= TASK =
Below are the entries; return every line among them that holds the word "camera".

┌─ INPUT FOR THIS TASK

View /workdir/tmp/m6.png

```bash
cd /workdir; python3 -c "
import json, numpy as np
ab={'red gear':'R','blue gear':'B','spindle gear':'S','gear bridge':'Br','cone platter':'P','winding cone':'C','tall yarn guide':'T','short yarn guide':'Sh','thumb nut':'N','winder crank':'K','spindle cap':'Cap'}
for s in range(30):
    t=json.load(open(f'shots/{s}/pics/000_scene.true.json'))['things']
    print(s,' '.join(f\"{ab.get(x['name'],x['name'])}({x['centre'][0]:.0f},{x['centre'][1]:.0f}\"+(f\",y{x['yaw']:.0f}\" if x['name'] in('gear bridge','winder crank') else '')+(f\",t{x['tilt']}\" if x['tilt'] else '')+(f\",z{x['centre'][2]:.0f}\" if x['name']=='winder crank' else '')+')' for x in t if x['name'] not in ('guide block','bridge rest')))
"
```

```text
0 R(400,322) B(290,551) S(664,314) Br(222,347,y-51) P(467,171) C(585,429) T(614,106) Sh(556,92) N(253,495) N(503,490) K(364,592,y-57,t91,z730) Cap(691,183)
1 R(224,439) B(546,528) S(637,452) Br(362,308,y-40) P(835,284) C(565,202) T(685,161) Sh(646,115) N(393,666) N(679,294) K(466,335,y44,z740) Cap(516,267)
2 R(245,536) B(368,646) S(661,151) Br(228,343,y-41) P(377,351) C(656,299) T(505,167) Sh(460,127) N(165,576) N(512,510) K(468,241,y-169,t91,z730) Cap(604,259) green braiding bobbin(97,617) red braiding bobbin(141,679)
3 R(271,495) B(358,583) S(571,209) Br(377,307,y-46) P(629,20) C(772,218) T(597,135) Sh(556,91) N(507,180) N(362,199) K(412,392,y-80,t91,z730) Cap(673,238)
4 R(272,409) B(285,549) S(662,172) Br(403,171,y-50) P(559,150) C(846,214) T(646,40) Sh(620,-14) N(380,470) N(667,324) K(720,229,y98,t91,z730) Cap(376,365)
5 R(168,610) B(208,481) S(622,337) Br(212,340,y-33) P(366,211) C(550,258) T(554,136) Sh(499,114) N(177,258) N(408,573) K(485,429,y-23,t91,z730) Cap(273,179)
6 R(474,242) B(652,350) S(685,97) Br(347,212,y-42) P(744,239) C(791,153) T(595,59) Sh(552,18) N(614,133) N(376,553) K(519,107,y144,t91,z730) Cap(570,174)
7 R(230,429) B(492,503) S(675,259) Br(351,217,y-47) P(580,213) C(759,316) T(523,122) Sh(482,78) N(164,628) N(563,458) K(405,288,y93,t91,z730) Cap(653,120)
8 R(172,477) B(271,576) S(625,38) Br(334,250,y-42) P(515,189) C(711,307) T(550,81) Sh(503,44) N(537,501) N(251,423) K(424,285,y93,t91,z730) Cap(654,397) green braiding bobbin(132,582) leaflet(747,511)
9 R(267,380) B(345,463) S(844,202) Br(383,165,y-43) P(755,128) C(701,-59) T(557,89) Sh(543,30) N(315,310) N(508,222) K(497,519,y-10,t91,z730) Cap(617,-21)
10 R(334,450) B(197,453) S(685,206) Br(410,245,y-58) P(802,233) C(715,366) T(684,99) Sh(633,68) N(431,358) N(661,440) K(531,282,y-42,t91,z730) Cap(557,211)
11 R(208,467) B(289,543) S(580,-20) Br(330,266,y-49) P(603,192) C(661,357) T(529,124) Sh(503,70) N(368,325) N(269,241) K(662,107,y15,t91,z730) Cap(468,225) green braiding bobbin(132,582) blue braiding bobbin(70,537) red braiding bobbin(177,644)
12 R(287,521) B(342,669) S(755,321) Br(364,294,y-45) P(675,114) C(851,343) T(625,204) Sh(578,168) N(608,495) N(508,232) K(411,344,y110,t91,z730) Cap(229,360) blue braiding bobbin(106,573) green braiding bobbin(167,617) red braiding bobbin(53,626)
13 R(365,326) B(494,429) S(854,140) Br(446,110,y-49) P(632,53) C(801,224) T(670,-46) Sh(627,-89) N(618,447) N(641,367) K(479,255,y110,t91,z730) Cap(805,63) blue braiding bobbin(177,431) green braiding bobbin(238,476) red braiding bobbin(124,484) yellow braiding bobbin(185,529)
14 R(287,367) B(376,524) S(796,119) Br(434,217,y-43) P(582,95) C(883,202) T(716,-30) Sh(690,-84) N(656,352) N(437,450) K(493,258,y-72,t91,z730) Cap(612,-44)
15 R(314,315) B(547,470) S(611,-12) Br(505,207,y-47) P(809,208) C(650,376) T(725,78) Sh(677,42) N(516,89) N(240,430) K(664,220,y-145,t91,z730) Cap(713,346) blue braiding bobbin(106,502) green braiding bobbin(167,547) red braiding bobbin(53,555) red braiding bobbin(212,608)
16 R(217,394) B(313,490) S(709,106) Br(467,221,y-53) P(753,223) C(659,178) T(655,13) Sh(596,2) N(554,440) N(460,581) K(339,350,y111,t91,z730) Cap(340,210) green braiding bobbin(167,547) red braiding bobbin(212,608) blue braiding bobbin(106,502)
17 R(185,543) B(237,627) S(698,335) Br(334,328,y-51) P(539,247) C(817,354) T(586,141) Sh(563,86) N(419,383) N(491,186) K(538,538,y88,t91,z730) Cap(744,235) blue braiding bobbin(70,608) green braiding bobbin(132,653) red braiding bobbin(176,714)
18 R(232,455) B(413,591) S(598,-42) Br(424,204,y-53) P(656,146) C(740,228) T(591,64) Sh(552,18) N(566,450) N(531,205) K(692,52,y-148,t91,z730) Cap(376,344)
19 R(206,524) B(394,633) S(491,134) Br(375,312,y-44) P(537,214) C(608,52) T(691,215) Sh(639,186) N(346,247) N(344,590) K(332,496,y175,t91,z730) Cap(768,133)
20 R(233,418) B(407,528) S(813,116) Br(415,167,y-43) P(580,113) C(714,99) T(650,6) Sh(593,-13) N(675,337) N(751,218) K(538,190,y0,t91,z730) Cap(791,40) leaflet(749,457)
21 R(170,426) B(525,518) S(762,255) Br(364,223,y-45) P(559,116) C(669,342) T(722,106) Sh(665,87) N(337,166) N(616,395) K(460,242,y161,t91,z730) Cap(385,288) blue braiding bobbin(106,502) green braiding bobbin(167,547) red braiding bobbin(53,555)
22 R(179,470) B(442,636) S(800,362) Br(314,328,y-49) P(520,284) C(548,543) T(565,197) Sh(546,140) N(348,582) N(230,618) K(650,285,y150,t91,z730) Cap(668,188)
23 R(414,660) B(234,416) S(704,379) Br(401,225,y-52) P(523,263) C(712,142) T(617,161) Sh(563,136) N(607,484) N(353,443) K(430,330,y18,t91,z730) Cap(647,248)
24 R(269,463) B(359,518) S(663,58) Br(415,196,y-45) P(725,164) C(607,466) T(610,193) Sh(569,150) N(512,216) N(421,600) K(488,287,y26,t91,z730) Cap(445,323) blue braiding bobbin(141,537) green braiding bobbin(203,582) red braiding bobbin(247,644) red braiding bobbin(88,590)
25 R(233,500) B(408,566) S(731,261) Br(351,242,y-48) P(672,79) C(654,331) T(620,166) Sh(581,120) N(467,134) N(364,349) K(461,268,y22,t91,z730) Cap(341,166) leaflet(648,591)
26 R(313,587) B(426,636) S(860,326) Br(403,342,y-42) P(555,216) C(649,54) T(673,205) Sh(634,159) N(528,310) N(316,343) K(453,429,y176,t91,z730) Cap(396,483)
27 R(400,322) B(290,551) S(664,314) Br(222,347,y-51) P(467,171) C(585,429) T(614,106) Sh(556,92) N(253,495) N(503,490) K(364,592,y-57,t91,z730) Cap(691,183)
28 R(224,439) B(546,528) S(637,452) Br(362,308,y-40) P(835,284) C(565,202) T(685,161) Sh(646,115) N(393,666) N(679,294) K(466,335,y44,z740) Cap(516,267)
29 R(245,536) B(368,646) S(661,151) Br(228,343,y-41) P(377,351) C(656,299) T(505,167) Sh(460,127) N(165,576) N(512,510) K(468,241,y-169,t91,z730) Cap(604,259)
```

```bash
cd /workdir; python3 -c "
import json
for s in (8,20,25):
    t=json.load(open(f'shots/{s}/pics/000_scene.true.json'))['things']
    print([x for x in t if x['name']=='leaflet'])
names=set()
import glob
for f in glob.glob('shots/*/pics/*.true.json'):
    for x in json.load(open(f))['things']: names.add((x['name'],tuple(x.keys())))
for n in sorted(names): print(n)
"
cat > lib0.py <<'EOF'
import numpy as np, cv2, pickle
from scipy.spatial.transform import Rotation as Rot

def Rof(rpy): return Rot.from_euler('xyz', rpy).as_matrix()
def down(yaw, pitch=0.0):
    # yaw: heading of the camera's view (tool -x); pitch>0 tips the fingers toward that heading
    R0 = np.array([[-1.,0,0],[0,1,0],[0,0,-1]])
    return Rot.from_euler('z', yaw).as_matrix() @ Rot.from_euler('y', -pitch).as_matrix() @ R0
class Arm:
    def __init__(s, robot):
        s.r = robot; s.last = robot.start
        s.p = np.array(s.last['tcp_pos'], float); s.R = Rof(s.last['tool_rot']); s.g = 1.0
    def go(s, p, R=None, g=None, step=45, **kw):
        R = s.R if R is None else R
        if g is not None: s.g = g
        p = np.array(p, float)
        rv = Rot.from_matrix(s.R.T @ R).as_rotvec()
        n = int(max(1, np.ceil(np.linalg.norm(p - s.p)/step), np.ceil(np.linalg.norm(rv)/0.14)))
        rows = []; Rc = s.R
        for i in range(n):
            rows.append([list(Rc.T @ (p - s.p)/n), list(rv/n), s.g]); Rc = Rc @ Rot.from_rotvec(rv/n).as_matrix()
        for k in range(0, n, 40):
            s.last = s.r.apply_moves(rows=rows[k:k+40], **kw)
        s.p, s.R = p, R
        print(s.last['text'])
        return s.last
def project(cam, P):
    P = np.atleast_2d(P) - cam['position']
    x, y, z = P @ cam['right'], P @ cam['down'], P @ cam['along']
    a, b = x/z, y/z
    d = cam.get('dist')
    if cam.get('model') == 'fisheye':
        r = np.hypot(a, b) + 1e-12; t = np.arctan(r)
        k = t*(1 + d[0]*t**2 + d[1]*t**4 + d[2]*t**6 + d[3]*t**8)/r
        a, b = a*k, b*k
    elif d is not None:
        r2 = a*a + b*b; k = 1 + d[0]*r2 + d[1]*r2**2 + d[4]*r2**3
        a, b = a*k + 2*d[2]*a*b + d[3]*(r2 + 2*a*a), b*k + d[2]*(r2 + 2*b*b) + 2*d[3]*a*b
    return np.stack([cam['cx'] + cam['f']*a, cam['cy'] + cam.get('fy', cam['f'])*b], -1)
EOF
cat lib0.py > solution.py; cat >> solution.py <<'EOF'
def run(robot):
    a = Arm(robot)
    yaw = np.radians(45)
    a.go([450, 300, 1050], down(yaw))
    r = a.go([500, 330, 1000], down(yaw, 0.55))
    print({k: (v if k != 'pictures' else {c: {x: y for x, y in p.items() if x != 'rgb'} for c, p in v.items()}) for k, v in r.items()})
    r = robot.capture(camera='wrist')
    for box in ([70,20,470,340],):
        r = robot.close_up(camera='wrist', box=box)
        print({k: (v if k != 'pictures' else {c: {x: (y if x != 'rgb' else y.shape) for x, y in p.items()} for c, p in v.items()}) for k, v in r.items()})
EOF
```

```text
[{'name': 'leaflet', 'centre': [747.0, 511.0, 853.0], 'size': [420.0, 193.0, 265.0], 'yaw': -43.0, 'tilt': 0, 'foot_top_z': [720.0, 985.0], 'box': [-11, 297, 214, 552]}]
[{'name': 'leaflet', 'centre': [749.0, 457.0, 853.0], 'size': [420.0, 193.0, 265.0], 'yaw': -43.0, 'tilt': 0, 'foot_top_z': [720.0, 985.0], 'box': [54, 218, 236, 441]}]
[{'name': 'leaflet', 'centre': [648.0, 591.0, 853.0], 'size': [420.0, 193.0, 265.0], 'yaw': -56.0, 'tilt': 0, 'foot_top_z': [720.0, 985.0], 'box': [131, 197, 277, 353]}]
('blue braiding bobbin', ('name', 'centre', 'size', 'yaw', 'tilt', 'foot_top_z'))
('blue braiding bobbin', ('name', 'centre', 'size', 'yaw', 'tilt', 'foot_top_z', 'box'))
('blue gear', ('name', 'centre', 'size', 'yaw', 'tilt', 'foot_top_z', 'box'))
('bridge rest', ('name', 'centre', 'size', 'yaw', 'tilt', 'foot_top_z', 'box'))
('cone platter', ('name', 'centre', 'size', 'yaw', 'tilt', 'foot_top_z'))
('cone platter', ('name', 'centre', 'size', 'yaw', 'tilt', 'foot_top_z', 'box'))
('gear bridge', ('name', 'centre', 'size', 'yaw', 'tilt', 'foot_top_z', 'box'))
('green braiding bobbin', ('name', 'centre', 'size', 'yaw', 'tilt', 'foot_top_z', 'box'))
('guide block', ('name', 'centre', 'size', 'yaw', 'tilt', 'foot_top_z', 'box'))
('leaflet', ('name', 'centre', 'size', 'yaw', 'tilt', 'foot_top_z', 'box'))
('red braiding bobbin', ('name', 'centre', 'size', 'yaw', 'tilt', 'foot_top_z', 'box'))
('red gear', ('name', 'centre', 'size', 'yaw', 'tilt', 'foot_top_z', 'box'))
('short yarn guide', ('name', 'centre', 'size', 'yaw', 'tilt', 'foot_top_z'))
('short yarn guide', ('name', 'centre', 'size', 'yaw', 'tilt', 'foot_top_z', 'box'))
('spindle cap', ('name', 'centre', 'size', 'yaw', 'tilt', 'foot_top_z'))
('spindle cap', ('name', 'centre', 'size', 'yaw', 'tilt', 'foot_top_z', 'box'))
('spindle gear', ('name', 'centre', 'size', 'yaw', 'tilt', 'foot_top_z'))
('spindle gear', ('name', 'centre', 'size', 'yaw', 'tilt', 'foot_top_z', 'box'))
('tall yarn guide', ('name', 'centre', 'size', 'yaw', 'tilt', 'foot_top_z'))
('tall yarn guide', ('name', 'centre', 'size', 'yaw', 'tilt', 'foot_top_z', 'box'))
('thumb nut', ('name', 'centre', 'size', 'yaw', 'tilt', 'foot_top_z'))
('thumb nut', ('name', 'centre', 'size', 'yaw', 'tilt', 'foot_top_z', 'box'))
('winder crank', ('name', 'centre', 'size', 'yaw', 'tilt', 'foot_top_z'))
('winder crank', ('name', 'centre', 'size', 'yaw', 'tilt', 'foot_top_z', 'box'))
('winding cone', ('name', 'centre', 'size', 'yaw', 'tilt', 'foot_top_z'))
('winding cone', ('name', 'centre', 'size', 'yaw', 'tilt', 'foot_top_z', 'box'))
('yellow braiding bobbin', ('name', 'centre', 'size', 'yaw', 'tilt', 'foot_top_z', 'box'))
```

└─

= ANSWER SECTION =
    # yaw: heading of the camera's view (tool -x); pitch>0 tips the fingers toward that heading
    r = robot.capture(camera='wrist')
        r = robot.close_up(camera='wrist', box=box)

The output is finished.